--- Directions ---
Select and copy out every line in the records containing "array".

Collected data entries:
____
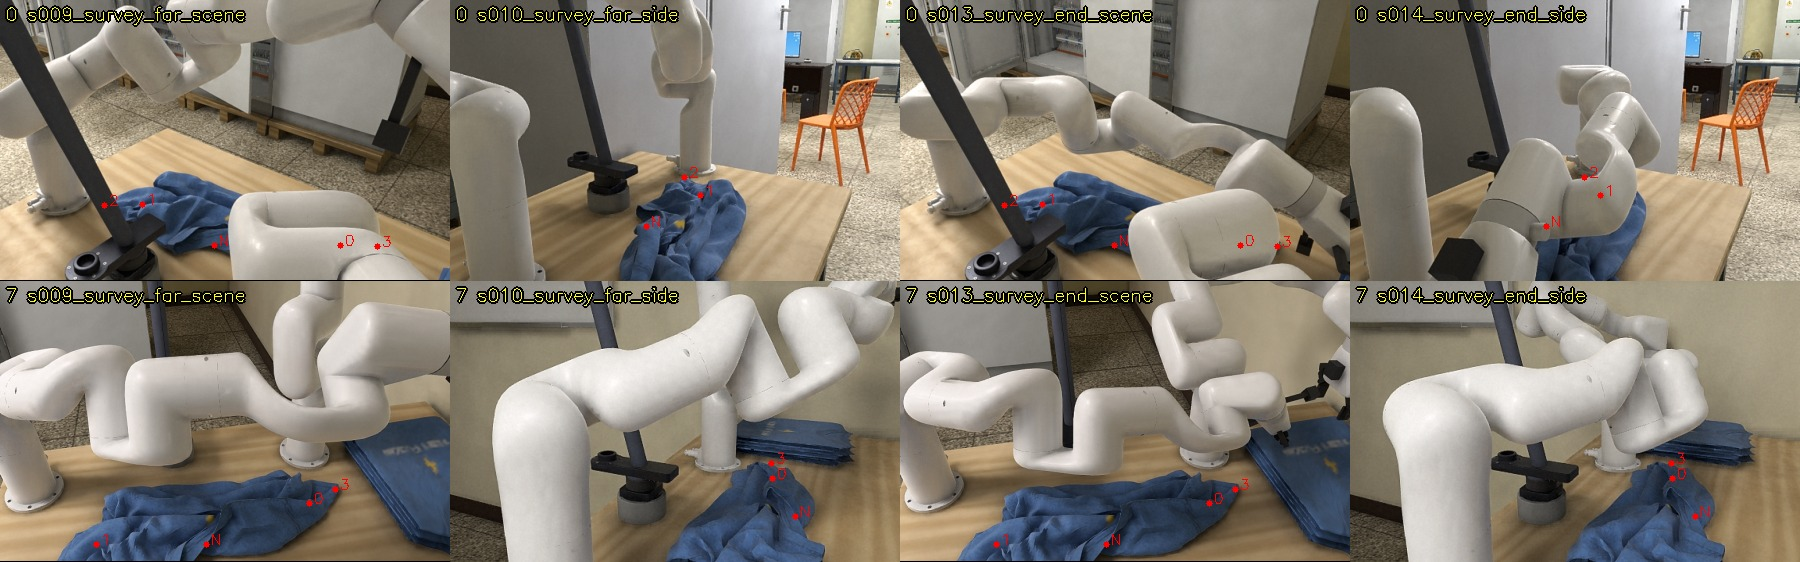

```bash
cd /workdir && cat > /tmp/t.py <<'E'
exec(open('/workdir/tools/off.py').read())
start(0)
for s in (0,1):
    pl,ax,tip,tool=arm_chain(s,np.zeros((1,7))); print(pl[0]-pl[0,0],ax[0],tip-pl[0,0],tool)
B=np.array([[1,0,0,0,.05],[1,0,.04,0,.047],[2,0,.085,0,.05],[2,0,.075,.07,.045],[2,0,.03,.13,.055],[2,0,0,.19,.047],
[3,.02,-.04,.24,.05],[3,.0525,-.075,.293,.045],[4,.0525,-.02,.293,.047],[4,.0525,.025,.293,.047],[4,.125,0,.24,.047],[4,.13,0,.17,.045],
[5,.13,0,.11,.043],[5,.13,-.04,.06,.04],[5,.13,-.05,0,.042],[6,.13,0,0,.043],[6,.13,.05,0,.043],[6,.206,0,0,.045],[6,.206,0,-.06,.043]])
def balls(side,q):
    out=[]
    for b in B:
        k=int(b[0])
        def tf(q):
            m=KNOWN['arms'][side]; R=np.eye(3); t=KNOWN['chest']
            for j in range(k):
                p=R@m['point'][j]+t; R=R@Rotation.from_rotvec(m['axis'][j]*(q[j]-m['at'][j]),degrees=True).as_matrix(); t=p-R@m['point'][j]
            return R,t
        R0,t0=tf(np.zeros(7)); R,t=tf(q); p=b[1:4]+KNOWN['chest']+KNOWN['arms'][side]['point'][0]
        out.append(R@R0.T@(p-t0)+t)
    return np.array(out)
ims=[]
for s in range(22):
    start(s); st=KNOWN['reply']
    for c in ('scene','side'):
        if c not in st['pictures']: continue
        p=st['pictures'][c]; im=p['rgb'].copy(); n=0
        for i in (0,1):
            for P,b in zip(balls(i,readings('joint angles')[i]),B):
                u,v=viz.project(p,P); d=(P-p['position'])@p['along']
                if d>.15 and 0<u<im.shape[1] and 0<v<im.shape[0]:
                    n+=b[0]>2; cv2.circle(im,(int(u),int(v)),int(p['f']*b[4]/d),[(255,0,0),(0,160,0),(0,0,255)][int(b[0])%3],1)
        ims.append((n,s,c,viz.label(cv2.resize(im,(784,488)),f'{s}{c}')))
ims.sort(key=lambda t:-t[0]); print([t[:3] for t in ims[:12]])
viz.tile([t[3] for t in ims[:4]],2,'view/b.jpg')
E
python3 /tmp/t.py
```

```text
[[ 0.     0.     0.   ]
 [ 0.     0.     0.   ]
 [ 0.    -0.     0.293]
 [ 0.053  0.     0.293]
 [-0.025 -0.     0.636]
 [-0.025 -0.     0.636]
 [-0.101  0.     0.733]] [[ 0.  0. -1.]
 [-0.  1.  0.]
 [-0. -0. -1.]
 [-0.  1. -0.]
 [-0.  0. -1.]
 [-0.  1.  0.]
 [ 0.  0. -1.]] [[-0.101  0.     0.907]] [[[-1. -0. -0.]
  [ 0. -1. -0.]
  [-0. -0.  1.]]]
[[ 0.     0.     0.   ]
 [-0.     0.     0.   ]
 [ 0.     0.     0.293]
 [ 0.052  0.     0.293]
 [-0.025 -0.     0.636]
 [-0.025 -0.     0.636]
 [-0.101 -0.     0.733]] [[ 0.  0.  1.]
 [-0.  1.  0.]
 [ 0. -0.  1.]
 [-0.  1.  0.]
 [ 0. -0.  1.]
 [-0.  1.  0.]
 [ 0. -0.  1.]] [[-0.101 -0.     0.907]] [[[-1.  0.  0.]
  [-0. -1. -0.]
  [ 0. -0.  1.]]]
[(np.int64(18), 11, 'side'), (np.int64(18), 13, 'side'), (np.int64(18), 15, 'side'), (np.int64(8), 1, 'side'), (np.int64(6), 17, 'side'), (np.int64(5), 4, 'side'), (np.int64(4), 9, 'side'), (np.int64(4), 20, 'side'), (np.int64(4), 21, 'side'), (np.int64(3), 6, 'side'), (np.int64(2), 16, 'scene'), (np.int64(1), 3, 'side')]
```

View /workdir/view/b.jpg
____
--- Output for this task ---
B=np.array([[1,0,0,0,.05],[1,0,.04,0,.047],[2,0,.085,0,.05],[2,0,.075,.07,.045],[2,0,.03,.13,.055],[2,0,0,.19,.047],
    return np.array(out)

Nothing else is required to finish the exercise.